The event fell on the heels of the state passing a dramatic increase on the mill assessment to fund DPR programs and activities. Farm groups worry the added revenue from the sales tax will finance more such tours.

Last week Agri-Pulse obtained a flyer promoting the event, with DPR’s logo featured prominently at the top. The image appears to show children running away from a farm. DPR’s partner in the event was the Central Coast Alliance United for a Sustainable Economy, or CAUSE. The same group is pushing Santa Barbara County to boost the minimum wage for farmworkers to $26 per hour.
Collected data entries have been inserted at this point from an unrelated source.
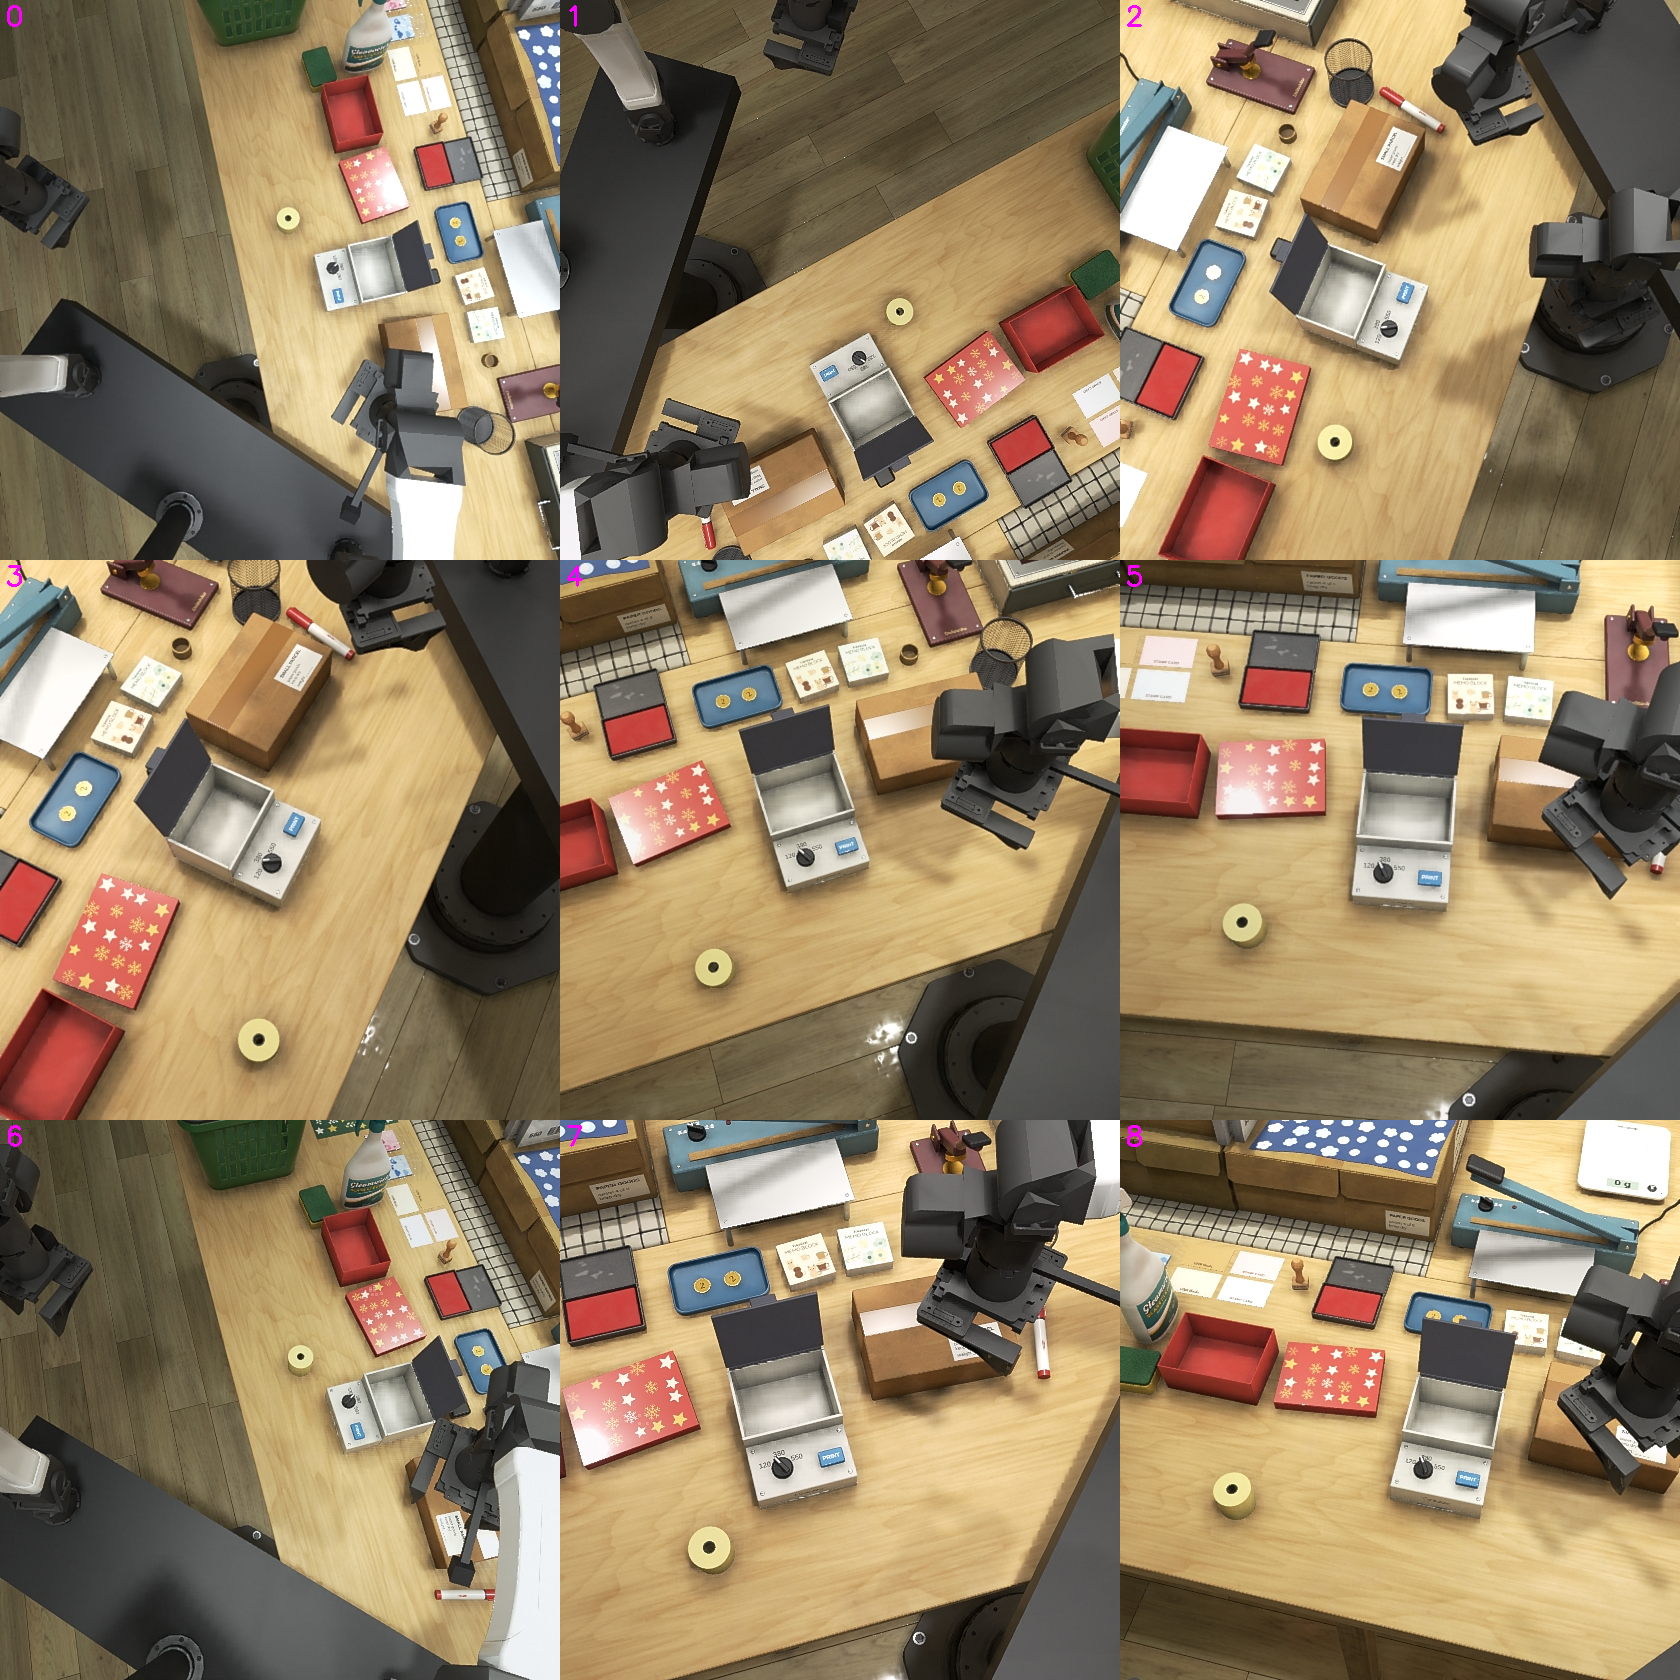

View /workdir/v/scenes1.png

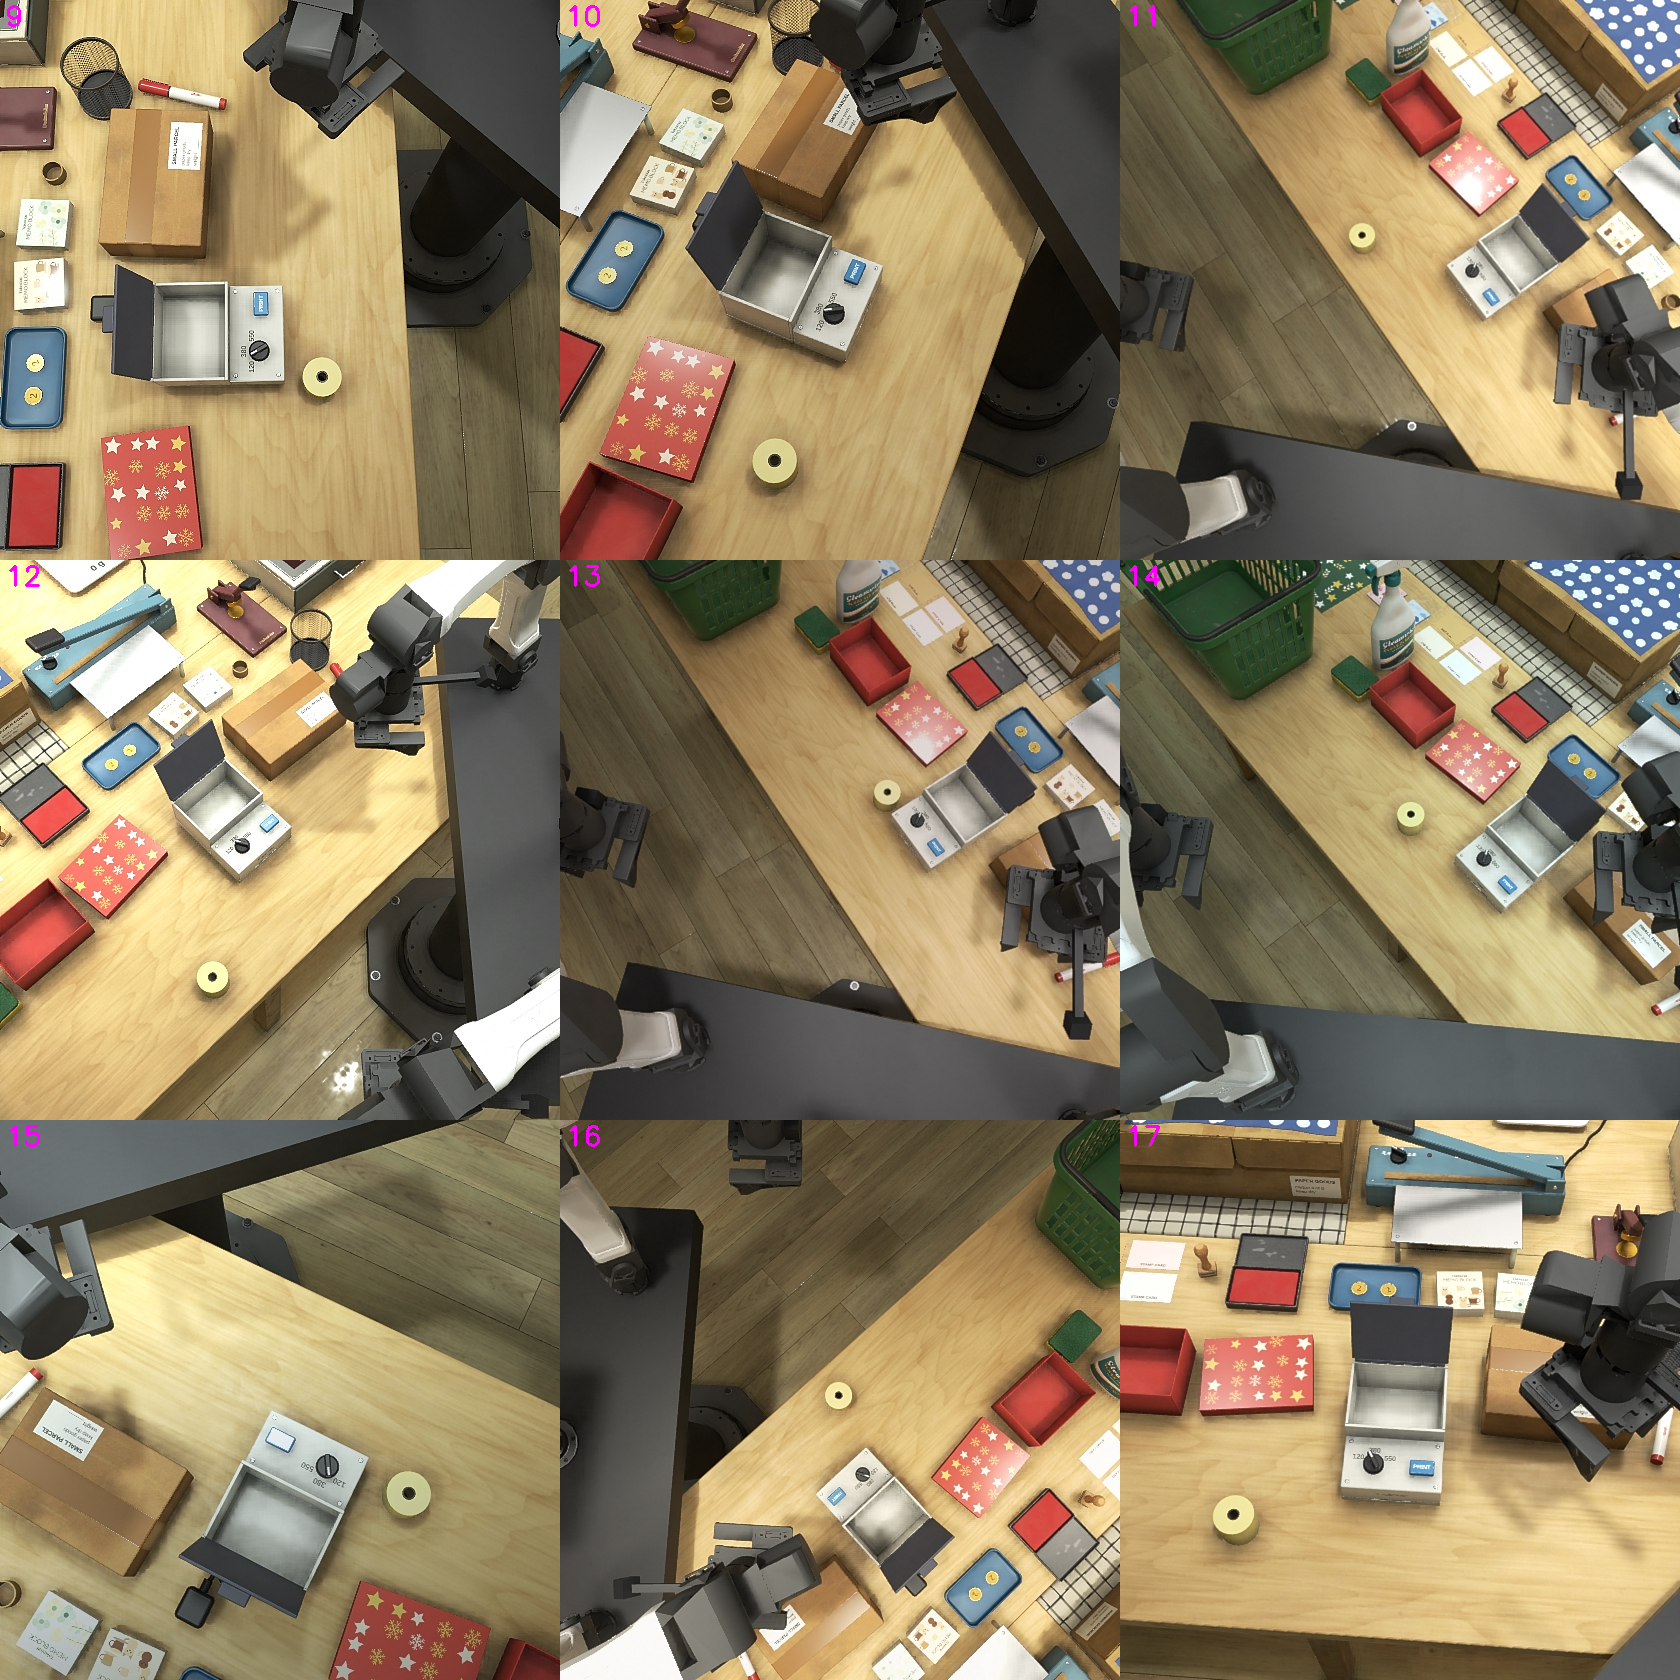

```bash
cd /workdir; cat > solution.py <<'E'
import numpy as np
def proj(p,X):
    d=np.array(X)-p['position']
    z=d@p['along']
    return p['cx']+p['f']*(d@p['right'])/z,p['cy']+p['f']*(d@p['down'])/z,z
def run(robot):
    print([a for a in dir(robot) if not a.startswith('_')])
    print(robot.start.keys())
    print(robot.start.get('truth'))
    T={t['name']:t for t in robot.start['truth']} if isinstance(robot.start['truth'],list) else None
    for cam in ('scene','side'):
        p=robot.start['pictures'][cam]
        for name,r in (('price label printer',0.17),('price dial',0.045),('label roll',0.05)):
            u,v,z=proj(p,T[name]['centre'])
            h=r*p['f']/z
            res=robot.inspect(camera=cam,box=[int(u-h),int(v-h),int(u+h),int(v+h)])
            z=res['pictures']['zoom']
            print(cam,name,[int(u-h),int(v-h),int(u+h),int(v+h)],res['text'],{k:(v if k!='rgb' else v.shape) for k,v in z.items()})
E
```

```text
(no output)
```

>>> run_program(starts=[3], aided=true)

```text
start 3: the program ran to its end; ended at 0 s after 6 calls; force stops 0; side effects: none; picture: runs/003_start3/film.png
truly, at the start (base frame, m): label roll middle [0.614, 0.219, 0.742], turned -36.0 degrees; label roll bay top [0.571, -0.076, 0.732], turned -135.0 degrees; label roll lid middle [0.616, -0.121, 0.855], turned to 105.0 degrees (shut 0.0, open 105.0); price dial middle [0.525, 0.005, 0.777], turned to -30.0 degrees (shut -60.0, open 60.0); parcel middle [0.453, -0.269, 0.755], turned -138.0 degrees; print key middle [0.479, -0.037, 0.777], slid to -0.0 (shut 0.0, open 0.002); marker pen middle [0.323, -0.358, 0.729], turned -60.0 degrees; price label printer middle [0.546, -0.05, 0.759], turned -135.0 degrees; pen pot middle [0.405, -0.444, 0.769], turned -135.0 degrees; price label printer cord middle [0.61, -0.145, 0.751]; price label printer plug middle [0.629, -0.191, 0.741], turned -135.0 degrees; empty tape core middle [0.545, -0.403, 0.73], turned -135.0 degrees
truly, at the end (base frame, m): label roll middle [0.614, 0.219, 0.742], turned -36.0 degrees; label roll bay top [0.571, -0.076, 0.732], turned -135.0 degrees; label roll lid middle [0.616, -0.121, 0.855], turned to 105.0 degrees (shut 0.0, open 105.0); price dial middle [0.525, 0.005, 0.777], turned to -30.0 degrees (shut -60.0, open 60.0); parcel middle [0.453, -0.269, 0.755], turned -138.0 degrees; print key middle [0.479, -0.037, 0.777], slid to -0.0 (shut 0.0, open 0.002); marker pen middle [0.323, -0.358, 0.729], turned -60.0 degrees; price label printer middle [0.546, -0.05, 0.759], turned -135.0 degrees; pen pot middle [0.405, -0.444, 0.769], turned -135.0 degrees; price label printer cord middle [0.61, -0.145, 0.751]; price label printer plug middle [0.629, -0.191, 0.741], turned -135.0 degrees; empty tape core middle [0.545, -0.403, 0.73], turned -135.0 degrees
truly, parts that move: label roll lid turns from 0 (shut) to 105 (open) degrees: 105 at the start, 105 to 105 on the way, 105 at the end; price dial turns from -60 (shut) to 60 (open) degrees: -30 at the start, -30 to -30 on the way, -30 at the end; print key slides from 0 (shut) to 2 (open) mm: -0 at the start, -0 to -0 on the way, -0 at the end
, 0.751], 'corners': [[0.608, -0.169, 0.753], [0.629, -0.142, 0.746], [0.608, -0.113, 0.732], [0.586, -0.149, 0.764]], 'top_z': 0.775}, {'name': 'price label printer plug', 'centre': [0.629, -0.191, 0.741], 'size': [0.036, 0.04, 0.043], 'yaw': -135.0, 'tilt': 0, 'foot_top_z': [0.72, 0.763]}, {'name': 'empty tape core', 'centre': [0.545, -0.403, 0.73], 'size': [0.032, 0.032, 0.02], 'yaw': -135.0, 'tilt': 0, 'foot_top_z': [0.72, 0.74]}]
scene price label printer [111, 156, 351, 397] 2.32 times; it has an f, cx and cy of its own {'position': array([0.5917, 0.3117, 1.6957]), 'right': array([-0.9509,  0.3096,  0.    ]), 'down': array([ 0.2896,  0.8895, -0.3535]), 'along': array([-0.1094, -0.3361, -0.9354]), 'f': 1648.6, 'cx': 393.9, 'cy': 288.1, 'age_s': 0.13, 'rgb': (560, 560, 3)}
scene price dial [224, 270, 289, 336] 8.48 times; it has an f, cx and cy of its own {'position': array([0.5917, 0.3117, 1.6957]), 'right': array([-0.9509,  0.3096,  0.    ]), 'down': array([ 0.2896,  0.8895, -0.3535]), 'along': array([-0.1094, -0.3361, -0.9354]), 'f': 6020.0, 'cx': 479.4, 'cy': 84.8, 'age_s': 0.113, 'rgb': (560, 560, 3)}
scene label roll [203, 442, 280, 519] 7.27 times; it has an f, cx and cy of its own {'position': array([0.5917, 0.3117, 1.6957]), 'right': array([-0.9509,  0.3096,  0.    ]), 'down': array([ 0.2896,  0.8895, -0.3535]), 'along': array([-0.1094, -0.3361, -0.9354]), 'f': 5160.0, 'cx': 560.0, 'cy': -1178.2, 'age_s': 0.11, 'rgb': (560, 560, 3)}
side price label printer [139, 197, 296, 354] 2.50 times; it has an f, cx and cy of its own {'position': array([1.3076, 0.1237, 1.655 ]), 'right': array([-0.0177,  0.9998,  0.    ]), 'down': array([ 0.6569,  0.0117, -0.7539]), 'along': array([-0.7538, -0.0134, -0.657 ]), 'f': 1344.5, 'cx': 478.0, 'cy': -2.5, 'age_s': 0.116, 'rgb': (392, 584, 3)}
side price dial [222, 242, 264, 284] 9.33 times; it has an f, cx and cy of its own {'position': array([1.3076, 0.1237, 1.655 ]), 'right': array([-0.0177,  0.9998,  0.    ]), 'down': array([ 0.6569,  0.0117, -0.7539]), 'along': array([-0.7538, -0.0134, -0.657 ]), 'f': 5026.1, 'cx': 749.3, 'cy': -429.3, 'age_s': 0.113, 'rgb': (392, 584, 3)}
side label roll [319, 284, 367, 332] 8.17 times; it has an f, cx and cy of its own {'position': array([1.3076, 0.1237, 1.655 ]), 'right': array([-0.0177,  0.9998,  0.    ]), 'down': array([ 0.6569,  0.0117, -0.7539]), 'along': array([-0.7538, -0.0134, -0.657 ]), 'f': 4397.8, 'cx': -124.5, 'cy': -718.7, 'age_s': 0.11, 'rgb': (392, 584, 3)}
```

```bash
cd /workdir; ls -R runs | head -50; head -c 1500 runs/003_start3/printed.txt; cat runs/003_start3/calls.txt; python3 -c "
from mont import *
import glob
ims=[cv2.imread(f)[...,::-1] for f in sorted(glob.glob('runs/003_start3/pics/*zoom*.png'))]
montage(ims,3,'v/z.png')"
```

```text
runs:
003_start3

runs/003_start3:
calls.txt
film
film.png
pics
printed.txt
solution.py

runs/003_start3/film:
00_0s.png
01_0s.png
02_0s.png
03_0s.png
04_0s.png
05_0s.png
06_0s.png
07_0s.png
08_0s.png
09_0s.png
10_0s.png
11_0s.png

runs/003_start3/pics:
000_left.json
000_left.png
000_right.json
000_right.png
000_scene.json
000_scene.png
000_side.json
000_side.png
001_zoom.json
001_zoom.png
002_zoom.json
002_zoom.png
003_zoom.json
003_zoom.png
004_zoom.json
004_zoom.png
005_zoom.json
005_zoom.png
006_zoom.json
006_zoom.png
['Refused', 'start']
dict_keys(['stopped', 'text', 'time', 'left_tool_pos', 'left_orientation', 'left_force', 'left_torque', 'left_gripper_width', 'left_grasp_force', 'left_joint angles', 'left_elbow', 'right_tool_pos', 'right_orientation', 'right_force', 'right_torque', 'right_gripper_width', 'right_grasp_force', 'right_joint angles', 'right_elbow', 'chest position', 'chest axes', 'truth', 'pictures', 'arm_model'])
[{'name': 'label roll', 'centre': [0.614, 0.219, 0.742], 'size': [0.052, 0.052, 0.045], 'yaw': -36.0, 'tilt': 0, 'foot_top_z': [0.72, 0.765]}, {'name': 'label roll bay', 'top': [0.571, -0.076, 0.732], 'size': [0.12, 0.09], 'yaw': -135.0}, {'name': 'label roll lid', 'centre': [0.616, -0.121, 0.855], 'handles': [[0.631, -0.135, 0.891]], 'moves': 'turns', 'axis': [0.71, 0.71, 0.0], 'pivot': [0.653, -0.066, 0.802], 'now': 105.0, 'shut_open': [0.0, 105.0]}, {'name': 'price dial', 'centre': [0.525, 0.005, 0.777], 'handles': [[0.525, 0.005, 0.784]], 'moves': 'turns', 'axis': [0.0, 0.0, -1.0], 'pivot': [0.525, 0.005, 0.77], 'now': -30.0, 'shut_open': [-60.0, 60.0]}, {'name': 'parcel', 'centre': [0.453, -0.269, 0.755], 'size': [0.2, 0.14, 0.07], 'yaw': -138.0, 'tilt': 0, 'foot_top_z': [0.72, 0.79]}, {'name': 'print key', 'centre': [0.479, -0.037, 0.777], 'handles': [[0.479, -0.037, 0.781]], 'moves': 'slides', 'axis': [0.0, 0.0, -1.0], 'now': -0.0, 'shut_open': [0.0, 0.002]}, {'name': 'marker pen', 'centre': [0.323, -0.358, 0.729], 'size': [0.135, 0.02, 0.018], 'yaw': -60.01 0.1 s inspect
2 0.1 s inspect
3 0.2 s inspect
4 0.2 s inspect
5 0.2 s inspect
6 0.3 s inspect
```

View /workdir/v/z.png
The notion of a toxic tour traces back to the U.S. EPA, which has funded educational visits to superfund sites inundated with hazardous contamination. DPR’s toxic tour included farms and oil wells, but not superfund sites. Officials from DPR as well as the California Air Resources Board traveled to Santa Maria to board a bus with CAUSE organizers and local high school students. They drove around local farm fields and stopped at school sites to discuss the nearby agricultural operations.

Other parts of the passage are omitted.